This system is no longer under active development and the developers have moved on to new research projects. Since Web of Science keeps changing their output format and R library function call syntaxes vary with new versions, this software package might not work for you out of the box. The system is open source and if you’d like to fix some aspects of it, we accept pull requests. If you are looking for something simple to use, consider looking at actively maintained systems, such as Bibliometrix.

What Is It?

This site shares our experiments and tools for performing statistical and Social Network Analysis (SNA) on citation data. SNA is a new way for researchers to map large datasets and get insights from new angles by analyzing connections between articles. As the amount of publications grows on any given field, automatic tools for this sort of analysis are becoming increasingly important prior to starting research on new fields. nails also provides useful data when performing systematic mapping studies in scientific literature.

The steps for downloading data from Web of Knowledge and using our tools to process it are detailed below. The set of tools which are required to perform the analyses are free and need a minimum amount of installation. Regrettably the online analysis server featured in some videos is no longer available and nowadays only manual operation on your own R setup is available. Please review the How To Use section below for more information. You can also view a brief video tutorial on how to get started. There is also a longer video tutorial series available for more information about the topic.

The project files are available as open source here in our GitHub repository. If you link or refer to us, please link to our project page.

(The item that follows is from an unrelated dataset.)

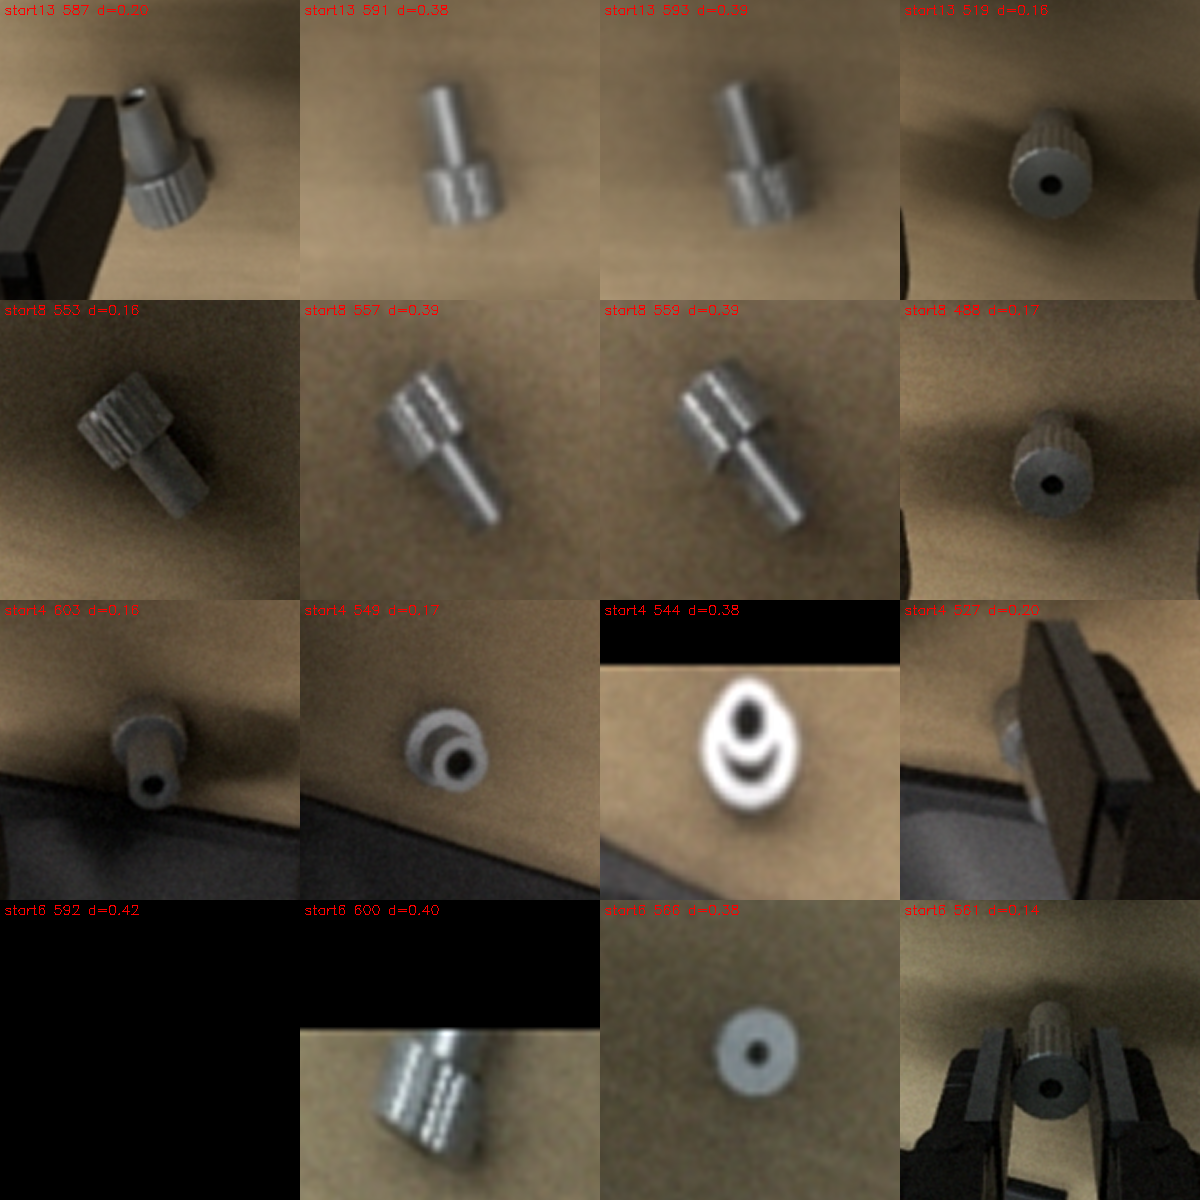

Also, a packaged version of the software is available in a separate repository. This OSS licensed package allows you to use NAILS features in your own R program. You can find a tutorial in our R package vignette.

Science!

The basic design and bibliometric principles of the system have been published in a research article:

Antti Knutas, Arash Hajikhani, Juho Salminen, Jouni Ikonen, and Jari Porras. 2015. Cloud-Based Bibliometric Analysis Service for Systematic Mapping Studies. In Proceedings of the 16th International Conference on Computer Systems and Technologies (CompSysTech ‘15). DOI: 10.1145/2812428.2812442

A preprint version of the article is available for download as PDF. The official version is now available at the ACM Digital Library. If you use the software in your scientific work, please consider citing us.

Some publications that have used our analysis tool:

Systematic Mapping Studies

A systematic mapping study (SMS) is a secondary study that aims at classification and thematic analysis of earlier research. The SMS is more general in search terms and aims at classifying and structuring the field of research, while the target of systematic literature review is to summarise and evaluate the research results. According to Kitchenham and Charters performing a SMS can be especially suitable if few literature reviews have been done on the topic and there is a need to get a general overview of the field of interest. Both kinds of studies can be used to identify research gaps in the current state of research.

How to Use

These scripts can be used to complete an exploratory literature review using data downloaded from Web of Knowledge.

Manually

You can download, install and use our scripts directly. See steps below.

  1. Go to Web of Knowledge website and select the Web of Science Core Collection from the dropdown menu.
  2. Search for literature.
  3. Download data. Select Save to Other File Formats from the dropdown menu, enter the range of records (max 500 records for one download), and download Full Record and Cited References. File format should be Tab-delimited (Win) or Tab-delimited (Mac). If you need more than 500 records, repeat the download.
  4. Put the downloaded files into the input folder.
  5. Open exploration.Rmd with RStudio and press Knit HTML -button. The script will combine the downloaded data into a single file, process it and create visualizations. The results are saved as a HTML-file exploration.html.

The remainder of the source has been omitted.